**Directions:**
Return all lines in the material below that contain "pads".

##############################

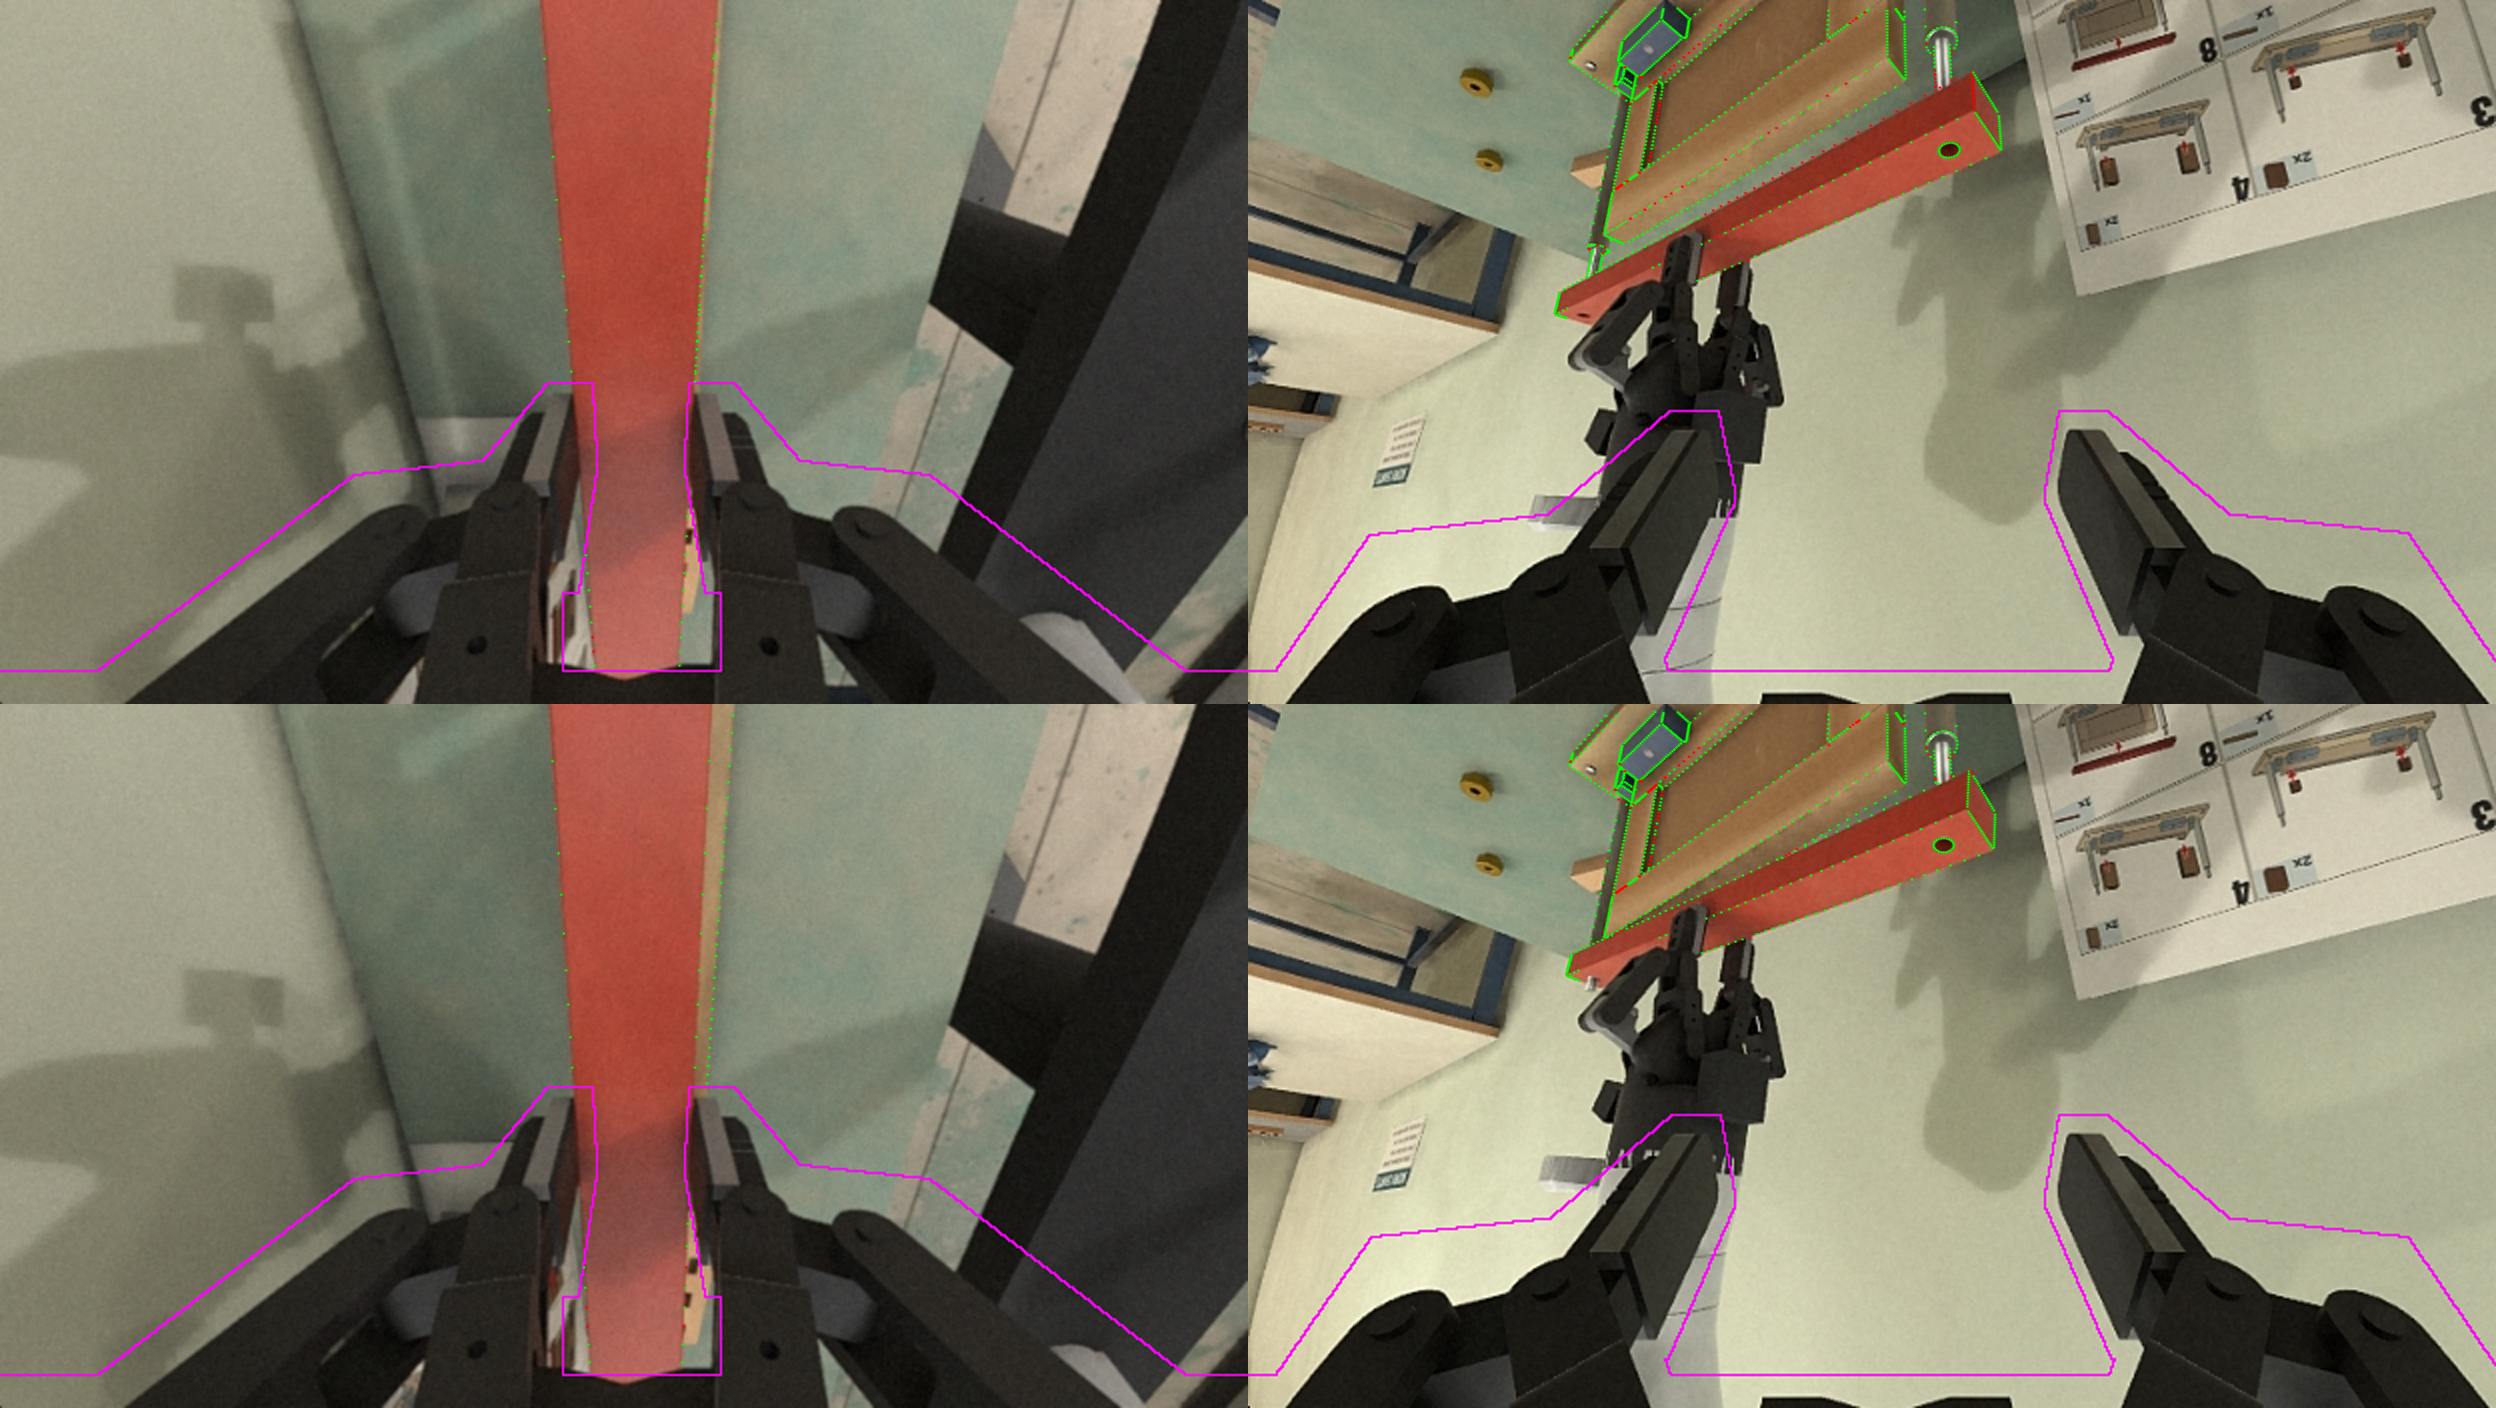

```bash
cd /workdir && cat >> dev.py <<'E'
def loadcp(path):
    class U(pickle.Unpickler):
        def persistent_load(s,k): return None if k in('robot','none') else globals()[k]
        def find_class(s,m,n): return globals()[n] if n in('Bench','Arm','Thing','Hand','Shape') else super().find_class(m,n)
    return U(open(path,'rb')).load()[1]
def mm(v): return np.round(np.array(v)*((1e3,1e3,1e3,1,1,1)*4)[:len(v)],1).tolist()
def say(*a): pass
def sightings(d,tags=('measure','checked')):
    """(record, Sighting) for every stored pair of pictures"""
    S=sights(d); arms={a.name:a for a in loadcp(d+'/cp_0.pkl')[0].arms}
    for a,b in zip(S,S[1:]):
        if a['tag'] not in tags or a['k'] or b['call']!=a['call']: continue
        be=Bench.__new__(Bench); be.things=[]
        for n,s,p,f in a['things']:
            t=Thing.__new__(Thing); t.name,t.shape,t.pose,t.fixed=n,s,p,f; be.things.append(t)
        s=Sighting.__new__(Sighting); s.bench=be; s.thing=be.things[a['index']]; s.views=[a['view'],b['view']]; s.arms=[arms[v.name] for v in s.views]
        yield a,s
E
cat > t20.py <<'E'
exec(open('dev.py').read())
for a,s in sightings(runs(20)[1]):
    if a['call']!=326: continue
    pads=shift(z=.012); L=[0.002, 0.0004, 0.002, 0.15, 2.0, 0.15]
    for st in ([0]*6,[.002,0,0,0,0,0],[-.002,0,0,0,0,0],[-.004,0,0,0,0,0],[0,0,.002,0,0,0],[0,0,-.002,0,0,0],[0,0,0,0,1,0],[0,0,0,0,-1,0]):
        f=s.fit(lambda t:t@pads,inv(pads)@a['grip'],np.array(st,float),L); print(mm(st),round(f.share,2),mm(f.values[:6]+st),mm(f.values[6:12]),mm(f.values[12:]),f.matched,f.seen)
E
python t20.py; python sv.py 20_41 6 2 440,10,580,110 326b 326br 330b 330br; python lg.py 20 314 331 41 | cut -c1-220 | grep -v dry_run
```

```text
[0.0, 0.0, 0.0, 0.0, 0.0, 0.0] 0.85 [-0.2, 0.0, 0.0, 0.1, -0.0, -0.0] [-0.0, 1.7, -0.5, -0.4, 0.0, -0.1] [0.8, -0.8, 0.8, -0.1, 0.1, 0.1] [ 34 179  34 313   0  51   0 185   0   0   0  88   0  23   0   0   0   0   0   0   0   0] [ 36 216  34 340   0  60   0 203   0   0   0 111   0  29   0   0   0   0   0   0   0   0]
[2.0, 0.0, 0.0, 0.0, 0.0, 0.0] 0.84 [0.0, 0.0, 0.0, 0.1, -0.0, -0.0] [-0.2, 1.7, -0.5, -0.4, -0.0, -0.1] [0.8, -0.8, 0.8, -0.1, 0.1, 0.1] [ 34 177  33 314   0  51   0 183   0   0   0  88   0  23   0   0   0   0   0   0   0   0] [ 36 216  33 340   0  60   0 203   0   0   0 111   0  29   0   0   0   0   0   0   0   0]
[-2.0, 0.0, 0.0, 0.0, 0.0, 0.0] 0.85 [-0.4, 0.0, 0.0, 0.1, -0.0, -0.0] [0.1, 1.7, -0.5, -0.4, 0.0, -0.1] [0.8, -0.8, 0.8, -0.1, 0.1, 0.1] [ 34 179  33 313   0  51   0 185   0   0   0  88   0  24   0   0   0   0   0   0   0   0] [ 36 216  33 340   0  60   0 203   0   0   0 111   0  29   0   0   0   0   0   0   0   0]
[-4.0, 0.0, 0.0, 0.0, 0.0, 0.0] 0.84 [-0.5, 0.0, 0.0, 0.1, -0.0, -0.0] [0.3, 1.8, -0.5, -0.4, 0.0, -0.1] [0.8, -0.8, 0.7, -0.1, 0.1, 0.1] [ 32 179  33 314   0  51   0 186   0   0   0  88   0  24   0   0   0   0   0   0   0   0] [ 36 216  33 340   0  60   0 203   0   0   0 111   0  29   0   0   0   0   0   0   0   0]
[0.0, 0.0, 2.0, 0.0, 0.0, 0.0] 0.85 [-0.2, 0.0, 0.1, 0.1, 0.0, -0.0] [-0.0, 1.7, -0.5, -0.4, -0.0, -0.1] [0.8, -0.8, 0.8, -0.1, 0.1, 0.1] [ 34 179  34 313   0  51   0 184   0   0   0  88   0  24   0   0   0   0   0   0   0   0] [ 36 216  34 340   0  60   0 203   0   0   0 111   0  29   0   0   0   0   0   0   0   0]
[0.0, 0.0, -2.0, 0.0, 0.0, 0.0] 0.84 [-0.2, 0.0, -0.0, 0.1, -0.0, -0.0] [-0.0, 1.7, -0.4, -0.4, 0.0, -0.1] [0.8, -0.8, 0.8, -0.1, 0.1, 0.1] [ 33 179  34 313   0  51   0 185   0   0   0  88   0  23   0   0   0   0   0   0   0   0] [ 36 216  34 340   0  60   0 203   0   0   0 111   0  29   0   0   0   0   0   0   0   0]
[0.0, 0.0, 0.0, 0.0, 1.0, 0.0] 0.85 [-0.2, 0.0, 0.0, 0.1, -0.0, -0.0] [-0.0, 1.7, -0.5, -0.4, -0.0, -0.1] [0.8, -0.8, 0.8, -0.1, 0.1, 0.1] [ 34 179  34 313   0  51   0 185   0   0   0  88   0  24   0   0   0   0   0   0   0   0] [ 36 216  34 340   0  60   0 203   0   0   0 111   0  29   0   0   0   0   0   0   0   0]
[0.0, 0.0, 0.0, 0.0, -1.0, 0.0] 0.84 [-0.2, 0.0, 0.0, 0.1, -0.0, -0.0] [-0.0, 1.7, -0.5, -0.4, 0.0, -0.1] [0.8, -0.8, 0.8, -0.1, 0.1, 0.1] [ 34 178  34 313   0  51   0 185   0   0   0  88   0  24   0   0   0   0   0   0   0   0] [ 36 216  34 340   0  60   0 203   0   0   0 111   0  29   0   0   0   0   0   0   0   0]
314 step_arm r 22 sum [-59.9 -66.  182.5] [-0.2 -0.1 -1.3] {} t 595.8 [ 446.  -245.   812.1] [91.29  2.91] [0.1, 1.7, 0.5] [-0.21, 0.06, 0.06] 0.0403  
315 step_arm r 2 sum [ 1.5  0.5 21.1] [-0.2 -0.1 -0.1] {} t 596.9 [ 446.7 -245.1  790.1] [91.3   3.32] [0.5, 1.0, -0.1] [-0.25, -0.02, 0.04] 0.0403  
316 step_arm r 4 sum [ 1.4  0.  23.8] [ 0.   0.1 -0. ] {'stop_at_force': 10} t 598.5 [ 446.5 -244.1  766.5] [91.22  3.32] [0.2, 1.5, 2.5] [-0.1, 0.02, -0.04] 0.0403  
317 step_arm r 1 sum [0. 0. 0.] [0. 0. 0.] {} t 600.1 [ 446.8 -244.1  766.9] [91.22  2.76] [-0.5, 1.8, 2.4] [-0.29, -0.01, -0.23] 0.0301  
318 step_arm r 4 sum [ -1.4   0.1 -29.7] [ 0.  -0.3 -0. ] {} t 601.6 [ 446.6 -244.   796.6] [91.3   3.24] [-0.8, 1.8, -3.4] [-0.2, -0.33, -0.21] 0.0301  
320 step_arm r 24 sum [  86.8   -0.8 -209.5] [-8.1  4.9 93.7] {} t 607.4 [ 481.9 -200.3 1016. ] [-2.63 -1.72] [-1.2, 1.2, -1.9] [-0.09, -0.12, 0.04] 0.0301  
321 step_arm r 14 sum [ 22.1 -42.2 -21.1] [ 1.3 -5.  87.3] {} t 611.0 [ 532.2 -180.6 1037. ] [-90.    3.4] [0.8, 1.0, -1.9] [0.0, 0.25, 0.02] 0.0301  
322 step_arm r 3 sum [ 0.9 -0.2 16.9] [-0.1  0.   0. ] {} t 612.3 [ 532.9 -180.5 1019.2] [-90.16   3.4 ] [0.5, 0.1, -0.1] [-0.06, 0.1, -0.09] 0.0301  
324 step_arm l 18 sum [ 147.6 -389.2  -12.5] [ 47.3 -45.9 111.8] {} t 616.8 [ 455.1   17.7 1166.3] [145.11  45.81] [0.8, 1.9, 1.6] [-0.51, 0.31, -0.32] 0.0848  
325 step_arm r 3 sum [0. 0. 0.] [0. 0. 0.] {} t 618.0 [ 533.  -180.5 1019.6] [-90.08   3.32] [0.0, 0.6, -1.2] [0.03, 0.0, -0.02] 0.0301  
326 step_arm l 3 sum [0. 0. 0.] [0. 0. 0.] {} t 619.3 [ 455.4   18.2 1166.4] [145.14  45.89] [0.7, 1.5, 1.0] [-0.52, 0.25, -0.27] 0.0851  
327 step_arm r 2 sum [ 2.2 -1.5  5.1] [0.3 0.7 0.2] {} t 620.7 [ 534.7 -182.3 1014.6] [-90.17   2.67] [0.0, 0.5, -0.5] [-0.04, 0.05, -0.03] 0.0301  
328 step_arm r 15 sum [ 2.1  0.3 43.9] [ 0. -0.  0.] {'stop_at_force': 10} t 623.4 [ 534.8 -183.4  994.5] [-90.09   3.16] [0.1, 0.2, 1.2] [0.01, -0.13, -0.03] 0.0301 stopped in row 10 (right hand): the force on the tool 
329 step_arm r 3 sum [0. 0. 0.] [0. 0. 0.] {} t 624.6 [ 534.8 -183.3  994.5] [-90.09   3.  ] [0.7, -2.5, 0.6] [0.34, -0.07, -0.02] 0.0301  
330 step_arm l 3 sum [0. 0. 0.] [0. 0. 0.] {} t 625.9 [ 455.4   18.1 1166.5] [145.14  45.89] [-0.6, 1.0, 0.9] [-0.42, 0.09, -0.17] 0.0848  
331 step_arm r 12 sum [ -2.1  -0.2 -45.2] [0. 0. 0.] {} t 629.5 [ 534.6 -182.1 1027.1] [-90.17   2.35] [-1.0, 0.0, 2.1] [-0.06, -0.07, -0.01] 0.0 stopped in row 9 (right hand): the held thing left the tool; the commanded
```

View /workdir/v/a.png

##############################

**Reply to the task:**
    pads=shift(z=.012); L=[0.002, 0.0004, 0.002, 0.15, 2.0, 0.15]
        f=s.fit(lambda t:t@pads,inv(pads)@a['grip'],np.array(st,float),L); print(mm(st),round(f.share,2),mm(f.values[:6]+st),mm(f.values[6:12]),mm(f.values[12:]),f.matched,f.seen)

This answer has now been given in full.